Meduza’s readers reflect on the war

‘On their TV screens, they’re at war with NATO. Outside my window, there’s war every single day.’ Meduza’s readers in Ukraine and Russia reflect on how the war has shaped their lives — and deepened divisions

What would it take for there to be a revolution in Russia? It’s not as if Russian society overall is enjoying decadent benefits from this war. Putin is destroying his own country: he’s burning through Russia’s resources and bleeding through his population, sending Russian soldiers out like cannon fodder. In whose interest is this exactly? [Ukrainian philosopher] Constantin Sigov described it as “nihilism made systemic.” Somebody’s family gets some money because their son or husband was killed at the front. But profiting by sending your sons to be killed — and I say this as a mother — just doesn’t seem like such a good deal. Something has clearly gone very wrong.

And then there are these 20-year-old Russian soldiers taking over places like Kherson and torturing middle-aged women in basements who speak their language and could be their mothers. For what? What are they thinking? I can’t get my mind around the sadistic cruelty for nothing. I can understand the contempt Ukrainians feel towards Russians. It’s an epistemological problem as well. How did this happen? Putin is not offering the same kind of grand narrative that Stalinism offered, or that Hitler offered, for that matter. There’s no utopian vision at the end of it, where sacrifices in the present will bring a future where everyone will live happily ever after. It feels more as if this is a society that has simply been crushed and has no sense of its own subjectivity.

— The paperback edition of The Ukrainian Night includes a new preface written in 2023. If you were to write an updated preface in 2025, what would you say? 

— The point of the updated preface was to allow the reader to follow the stories of some of the protagonists into the full-scale invasion. So I would be tempted to add things about what has happened to the protagonists since then. I don’t feel like I have a fundamentally different “conclusion,” per se; it would be more a temptation to continue, as a historian, to follow the empirical narrative.

In terms of my own state of mind, I continue to watch this war from afar in a state of despair — although I have made several trips to Ukraine since the full-scale invasion, and I’m grateful for having been able to do so. Ukrainians continue to fight; Europeans continue to sleepwalk.
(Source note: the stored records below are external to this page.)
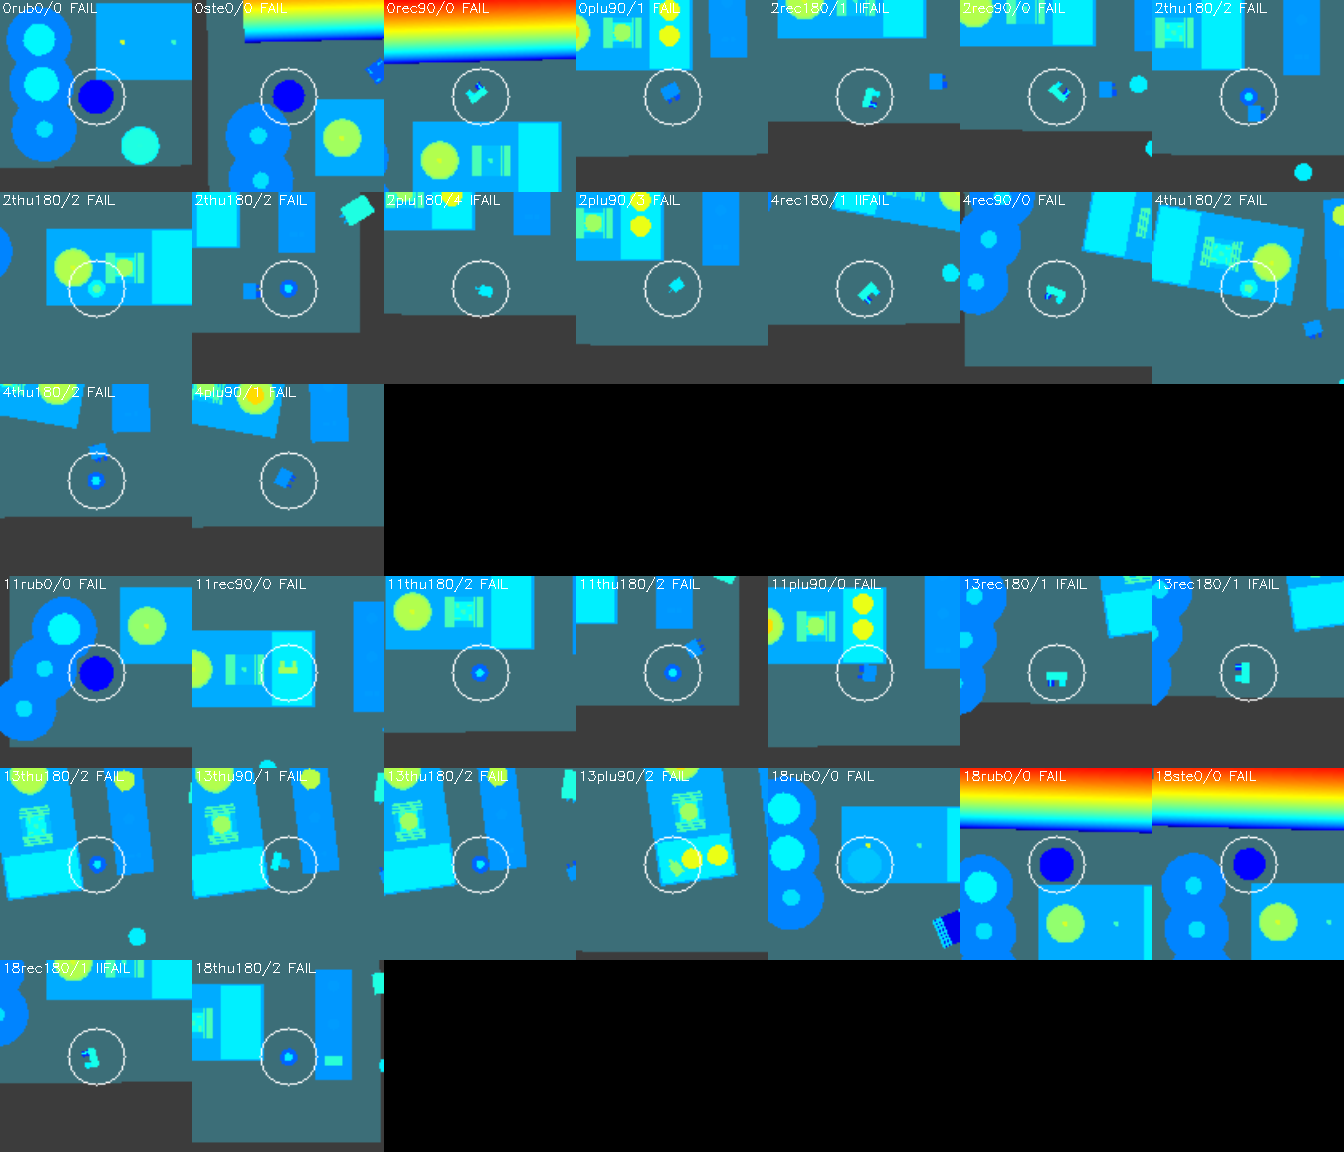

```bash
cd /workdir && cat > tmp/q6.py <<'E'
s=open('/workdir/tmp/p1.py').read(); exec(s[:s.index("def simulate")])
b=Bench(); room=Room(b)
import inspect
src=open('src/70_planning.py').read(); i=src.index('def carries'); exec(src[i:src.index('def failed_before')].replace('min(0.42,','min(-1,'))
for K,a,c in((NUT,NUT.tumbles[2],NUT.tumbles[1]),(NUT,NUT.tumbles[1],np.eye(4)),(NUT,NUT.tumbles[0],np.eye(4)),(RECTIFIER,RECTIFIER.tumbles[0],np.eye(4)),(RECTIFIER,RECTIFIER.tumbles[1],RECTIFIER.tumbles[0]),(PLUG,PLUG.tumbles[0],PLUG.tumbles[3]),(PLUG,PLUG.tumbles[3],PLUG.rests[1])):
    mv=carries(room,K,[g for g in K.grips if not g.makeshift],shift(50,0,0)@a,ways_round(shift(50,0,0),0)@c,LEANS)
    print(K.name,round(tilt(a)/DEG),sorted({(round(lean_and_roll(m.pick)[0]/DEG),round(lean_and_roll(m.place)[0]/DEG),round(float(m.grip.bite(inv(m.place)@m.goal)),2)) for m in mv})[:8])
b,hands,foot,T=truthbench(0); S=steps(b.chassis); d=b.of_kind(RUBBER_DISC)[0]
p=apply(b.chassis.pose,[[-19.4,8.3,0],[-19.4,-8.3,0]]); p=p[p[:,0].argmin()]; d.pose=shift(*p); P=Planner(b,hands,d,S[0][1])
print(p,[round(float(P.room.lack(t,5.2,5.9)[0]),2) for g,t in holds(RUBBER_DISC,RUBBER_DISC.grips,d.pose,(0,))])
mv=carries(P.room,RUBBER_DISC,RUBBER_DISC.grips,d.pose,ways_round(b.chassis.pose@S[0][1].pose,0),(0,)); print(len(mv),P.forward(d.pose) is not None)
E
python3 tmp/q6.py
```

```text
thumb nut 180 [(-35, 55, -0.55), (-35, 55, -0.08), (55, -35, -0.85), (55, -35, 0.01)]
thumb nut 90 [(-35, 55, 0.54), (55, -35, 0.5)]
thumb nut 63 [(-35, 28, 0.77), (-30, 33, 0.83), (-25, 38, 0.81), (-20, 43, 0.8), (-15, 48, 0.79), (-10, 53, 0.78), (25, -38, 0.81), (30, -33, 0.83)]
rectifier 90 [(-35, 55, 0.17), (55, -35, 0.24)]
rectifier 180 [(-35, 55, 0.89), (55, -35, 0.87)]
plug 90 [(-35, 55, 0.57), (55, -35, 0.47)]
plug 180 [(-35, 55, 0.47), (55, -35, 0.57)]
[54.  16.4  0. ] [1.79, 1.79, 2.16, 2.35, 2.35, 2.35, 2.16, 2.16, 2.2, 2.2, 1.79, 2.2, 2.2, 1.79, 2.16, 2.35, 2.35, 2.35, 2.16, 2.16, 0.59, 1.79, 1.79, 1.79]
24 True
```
There were three moments in my life when I felt absolutely paralyzed by something that had happened on a world-historical scale. The first was when I was in Manhattan on September 11, 2001, the second was when I was in New Haven on the night Trump won the 2016 presidential elections, and the third was when I was in New Haven on February 24, 2022 — actually February 23, because four a.m. in Kyiv is 9:00 p.m. on the east coast, so I was all too awake. I couldn’t even take it in. And it’s not as if I hadn’t been expecting it. I’d been following very, very closely. I was very moved by Zelensky’s address to the Russians, asking them not to do this. But something that is not a surprise can nonetheless be a shock. In some ways, I still feel in shock.

I suppose what has fundamentally changed in the past year is that my total despair about the United States is more of a through-line in my writing. And my pleading with the Europeans to mobilize on behalf of Ukraine is now inflected by my pleading with the Ukrainians to shake themselves out of any delusion that they can somehow finesse this American administration. No one should trust us. This administration has no values and no first principles. This has to be it: the end of the affair with America. Europeans have to mobilize on their own. When I was in Kyiv late last spring, I had the feeling as if it were the only place in Europe where people were not sleepwalking.